Sütün yanında ek besin lazım. Alamadım. Tövbe etmiştim o güne
kadar. Daha önceden sabıkam vardı. Ama o gün yavrum için tövbemi
bozdum ve pazarda hırsızlık yaptım. 6 yıl verdiler bana. Oğlumun
ömrü de hastane ile cezaevi arasında geçiyor."
'Daha çocuktum ama kasvetli hava
aklımda'
'Uçurtmayı Vurmasınlar' filminde, cezaevinde doğup
büyüyen 4.5 yaşındaki Barış'ı canlandıran Ozan Bilen, şimdi 25
yaşında. "O çocuklar için mutlaka özel yetiştirme yurdu kurulmalı"
diyen Ozan Bilen şöyle diyor: "Film her ne kadar yaşanmış bir
öyküden uyarlandıysa da sonuçta bir prodüksiyon ürünüydü. Ben o
yaşta, cezaevinde tam olarak ne hissettiğimi bilerek performans
göstermedim. Bana oyun gibi geldi. Ama cezaevinin kasvetli havasını
unutamıyorum. Filmi izlediğimde çok etkileniyorum. Orada büyümek
büyük bir şanssızlık olsa gerek."
OYUN SALONUNA UZAKTAN BAKIYOR
Devlet cezaevinde yaşamaya mahkûm çocuklara
oyun odası yapmış. Anneler ve çocukları için can simidi olmuş bu
odalar. Ancak hastalığı yüzünden Oğuz'un burada oynayamadığını
anlatıyor annesi: "Arkadaşlarıyla oynamak istiyor ama oynayamıyor.

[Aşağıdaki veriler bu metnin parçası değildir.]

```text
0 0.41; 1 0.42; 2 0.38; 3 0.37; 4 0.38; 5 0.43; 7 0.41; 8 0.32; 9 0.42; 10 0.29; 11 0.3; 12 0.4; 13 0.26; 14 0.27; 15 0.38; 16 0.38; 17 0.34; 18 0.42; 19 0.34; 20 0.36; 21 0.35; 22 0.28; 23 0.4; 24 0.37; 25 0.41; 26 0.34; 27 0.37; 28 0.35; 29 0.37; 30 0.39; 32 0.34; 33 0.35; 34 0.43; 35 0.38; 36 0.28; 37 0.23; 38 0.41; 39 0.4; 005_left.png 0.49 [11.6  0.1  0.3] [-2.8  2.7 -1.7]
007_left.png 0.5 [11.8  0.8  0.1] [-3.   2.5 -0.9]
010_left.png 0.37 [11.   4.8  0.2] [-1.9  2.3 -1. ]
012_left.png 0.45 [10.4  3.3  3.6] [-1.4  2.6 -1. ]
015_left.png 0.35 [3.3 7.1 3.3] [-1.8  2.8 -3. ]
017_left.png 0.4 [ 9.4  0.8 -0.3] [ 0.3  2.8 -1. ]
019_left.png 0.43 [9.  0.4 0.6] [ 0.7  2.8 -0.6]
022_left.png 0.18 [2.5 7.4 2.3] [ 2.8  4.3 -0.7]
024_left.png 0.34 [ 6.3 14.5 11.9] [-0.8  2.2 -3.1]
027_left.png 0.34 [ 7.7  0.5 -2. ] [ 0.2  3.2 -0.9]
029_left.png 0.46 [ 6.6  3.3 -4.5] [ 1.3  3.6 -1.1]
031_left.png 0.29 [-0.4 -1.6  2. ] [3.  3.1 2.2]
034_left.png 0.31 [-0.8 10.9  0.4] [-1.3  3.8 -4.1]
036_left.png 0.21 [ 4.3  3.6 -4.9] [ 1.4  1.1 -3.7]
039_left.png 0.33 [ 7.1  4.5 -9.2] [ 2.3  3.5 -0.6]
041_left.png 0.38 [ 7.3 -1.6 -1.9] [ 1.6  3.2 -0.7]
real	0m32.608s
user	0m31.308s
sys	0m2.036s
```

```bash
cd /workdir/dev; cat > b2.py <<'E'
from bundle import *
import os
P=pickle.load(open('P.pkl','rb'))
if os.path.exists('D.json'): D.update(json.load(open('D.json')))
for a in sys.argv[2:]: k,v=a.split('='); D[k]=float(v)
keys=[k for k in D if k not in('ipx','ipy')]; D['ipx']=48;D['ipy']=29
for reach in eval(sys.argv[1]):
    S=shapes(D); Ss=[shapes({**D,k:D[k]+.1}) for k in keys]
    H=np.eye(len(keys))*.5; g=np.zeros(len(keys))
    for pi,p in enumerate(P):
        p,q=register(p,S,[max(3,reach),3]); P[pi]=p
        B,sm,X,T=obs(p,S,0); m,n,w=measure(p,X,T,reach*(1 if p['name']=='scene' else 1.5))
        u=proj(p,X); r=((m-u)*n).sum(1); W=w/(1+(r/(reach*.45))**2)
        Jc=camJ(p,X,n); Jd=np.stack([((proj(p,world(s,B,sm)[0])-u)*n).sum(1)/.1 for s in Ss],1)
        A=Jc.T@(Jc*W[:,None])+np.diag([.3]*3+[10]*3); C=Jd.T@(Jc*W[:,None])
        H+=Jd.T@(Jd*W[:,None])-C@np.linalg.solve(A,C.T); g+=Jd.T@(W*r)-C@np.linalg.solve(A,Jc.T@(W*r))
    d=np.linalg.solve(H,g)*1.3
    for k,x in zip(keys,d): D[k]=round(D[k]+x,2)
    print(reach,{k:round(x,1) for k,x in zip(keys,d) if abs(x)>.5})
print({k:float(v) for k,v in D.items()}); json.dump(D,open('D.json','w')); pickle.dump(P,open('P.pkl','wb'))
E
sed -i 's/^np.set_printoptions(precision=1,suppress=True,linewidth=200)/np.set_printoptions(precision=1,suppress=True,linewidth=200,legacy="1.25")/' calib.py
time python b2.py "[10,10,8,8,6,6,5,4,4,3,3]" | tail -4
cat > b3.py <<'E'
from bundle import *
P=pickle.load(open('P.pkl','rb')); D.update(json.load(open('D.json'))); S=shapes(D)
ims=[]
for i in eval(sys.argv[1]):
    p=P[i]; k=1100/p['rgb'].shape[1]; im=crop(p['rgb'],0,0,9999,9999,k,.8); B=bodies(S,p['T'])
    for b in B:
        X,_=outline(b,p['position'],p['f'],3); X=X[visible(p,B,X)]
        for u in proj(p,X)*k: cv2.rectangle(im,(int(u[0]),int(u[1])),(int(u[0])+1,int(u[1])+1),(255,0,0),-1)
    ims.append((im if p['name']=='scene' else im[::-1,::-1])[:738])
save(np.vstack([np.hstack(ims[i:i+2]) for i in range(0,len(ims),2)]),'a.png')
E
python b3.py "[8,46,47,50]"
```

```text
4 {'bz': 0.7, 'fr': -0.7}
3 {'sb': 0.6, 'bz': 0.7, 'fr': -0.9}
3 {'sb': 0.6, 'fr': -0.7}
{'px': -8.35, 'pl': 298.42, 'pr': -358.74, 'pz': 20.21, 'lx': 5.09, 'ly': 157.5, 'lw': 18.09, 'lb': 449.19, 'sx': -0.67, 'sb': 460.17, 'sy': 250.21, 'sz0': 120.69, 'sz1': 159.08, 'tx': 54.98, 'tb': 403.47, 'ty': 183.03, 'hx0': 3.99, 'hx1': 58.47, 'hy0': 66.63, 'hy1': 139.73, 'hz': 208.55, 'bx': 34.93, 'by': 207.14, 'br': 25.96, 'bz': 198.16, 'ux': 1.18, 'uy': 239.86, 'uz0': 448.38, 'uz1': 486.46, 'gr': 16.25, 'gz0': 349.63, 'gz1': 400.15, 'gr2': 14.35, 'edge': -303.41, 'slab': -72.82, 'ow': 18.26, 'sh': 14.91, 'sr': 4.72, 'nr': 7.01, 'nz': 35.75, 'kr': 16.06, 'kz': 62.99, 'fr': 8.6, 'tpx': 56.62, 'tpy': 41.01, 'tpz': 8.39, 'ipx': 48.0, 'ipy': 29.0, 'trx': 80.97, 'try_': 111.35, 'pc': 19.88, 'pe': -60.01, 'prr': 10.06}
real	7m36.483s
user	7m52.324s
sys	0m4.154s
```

Yürüyemiyor ki nasıl oynasın?.. Devlet, çocuklar için oyun odası
yapmış ama benim yavrum oyuncaklara da, arkadaşlarına da uzaktan
bakıyor. Geçen gün babası alıp eve götürdü. Ayağı kırılmış, geri
geldi. Ölür benim oğlum dışarıda. Ama içerde de ölüyor."